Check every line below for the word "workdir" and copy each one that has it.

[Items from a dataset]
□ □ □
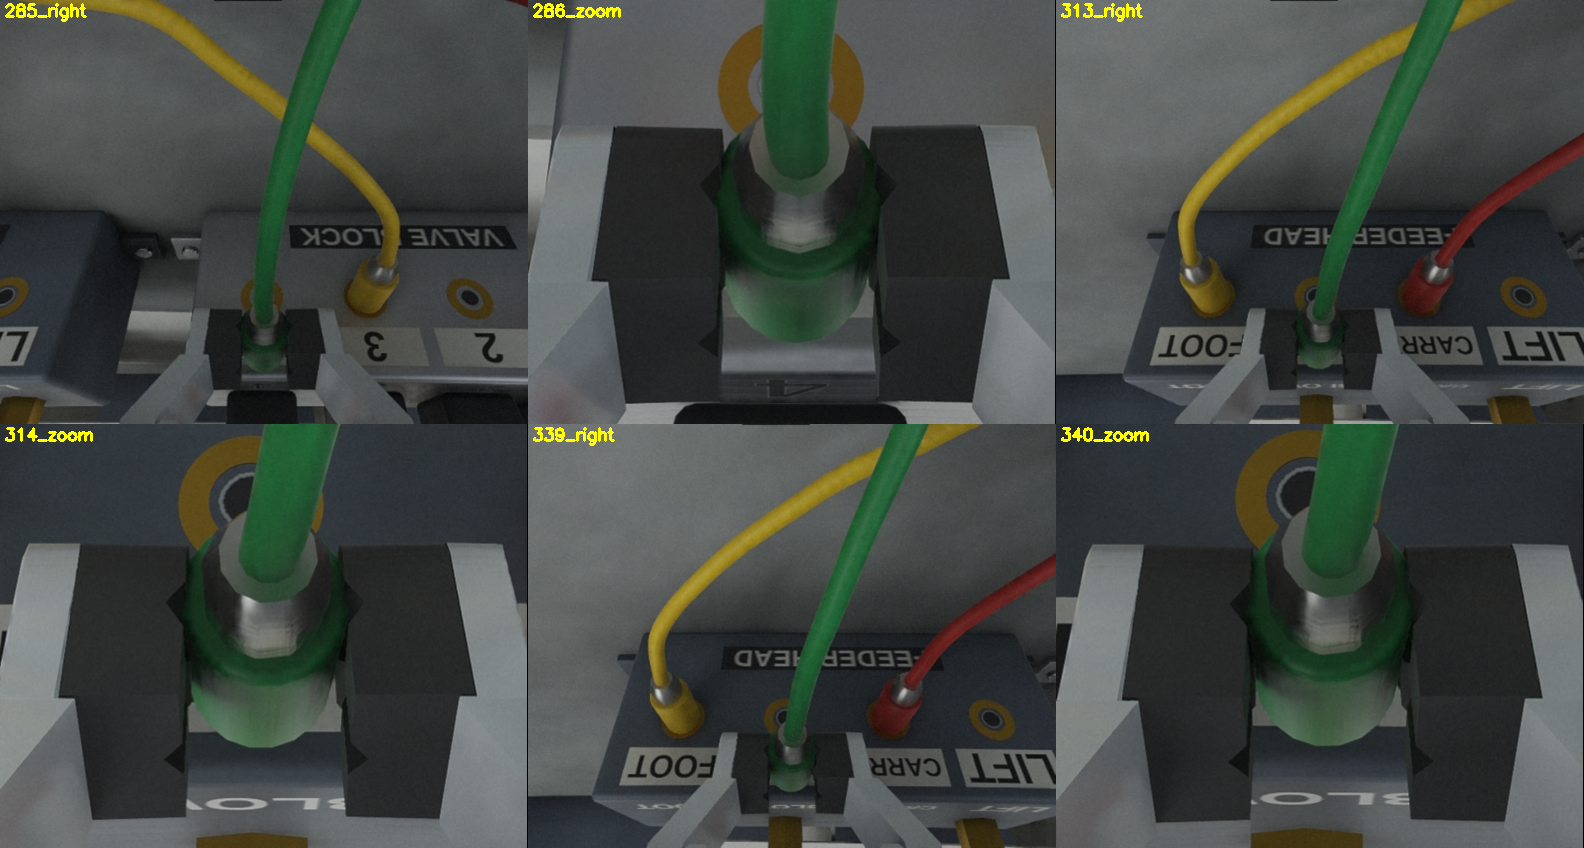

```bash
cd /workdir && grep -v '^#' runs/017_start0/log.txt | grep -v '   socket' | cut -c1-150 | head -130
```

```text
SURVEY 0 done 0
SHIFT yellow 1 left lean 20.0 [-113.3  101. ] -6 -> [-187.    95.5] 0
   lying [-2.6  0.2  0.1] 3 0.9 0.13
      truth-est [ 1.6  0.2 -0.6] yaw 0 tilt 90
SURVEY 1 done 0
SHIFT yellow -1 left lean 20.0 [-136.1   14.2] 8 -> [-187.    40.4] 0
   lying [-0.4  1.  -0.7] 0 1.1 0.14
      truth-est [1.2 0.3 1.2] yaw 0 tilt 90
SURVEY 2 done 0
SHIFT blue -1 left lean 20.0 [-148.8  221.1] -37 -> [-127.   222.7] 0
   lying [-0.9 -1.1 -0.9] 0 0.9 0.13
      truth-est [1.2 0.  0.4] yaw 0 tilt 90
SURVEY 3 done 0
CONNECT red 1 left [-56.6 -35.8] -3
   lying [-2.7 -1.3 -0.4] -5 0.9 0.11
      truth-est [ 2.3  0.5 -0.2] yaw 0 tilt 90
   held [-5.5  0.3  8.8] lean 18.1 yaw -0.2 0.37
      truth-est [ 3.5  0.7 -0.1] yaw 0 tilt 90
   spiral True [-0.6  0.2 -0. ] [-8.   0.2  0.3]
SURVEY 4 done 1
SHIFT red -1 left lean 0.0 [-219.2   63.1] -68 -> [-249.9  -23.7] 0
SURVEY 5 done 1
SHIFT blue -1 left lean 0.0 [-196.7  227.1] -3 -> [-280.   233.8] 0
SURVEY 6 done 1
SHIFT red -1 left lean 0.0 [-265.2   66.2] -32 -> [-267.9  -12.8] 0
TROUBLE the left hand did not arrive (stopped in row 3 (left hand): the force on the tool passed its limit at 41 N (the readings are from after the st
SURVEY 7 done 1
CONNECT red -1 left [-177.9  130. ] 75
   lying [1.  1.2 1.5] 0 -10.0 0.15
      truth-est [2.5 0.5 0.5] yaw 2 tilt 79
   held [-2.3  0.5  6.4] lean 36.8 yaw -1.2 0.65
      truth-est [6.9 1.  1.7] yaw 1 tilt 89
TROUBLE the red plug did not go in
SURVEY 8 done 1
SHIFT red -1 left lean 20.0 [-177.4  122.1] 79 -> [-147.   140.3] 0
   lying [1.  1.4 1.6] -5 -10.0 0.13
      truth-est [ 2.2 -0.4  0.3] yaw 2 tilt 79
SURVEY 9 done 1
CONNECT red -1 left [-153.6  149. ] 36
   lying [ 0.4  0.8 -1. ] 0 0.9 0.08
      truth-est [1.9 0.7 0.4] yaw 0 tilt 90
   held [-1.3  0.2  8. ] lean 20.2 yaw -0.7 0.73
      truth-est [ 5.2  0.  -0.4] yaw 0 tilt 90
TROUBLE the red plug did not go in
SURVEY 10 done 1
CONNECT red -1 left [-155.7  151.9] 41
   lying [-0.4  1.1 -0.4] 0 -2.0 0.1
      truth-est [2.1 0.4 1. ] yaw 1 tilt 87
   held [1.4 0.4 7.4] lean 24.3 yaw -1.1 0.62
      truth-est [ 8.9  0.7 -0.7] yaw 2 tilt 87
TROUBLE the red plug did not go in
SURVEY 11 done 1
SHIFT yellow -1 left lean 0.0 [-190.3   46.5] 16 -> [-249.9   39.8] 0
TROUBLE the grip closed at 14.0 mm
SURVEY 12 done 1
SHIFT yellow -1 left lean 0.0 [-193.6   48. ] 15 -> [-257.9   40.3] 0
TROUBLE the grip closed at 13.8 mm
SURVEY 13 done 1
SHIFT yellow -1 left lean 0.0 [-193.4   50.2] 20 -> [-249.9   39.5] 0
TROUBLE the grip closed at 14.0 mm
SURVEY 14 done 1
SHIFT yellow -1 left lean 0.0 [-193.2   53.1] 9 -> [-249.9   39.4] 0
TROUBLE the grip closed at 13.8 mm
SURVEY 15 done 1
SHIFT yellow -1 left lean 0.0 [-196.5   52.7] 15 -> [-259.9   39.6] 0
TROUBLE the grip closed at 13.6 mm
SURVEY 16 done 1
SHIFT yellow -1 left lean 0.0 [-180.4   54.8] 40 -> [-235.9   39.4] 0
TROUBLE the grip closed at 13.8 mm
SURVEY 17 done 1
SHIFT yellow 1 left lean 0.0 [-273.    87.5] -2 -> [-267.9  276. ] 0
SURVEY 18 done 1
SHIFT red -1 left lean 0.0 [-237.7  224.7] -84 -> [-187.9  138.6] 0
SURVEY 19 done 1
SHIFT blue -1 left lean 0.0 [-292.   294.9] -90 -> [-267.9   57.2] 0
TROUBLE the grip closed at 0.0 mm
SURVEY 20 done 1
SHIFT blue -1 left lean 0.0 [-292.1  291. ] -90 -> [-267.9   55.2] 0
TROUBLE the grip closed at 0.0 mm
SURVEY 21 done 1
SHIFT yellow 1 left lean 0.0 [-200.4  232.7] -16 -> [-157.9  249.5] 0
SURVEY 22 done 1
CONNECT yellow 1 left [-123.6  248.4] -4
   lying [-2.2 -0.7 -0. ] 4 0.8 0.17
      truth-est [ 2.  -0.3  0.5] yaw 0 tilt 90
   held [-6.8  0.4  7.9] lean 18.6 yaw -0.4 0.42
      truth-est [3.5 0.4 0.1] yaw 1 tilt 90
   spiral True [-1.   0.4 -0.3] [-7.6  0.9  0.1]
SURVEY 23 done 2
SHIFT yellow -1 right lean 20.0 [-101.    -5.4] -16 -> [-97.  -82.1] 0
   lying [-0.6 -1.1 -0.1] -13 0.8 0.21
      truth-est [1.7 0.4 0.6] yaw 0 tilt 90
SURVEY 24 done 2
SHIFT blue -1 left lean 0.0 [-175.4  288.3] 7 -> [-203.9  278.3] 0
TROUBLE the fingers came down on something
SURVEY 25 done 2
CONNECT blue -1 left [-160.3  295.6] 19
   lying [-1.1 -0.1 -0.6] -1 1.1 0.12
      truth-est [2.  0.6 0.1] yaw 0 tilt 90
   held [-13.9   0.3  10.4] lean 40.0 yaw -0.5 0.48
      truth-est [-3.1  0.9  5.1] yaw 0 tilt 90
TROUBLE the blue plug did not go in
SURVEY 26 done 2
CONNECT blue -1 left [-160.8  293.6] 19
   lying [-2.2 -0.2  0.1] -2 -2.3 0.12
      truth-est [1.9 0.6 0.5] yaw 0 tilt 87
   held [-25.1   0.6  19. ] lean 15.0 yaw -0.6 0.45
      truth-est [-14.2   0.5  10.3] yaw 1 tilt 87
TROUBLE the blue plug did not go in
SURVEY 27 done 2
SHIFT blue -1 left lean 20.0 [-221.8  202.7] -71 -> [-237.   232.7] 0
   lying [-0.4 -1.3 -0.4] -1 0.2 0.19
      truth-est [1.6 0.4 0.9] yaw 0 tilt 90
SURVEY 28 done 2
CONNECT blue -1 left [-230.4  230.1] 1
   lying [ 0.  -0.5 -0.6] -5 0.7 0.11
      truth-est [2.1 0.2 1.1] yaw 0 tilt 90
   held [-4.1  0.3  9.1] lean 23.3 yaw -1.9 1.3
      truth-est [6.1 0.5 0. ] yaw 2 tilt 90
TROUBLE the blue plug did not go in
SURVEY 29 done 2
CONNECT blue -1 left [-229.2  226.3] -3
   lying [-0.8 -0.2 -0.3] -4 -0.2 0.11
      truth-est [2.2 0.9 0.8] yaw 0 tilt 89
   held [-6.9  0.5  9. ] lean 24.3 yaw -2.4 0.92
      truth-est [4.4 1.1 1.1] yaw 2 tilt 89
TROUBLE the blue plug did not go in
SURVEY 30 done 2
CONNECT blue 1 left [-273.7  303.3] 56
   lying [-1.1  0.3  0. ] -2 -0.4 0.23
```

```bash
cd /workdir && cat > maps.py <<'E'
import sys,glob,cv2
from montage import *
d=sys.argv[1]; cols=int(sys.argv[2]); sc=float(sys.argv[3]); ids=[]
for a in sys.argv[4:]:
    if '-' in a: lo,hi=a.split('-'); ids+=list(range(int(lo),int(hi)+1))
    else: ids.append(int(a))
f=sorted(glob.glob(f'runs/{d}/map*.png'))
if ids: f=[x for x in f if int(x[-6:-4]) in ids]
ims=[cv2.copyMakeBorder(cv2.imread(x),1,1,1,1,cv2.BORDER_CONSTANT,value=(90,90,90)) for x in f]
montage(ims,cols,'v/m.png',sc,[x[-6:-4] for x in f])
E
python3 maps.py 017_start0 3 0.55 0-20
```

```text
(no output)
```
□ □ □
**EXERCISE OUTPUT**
cd /workdir && grep -v '^#' runs/017_start0/log.txt | grep -v '   socket' | cut -c1-150 | head -130
cd /workdir && cat > maps.py <<'E'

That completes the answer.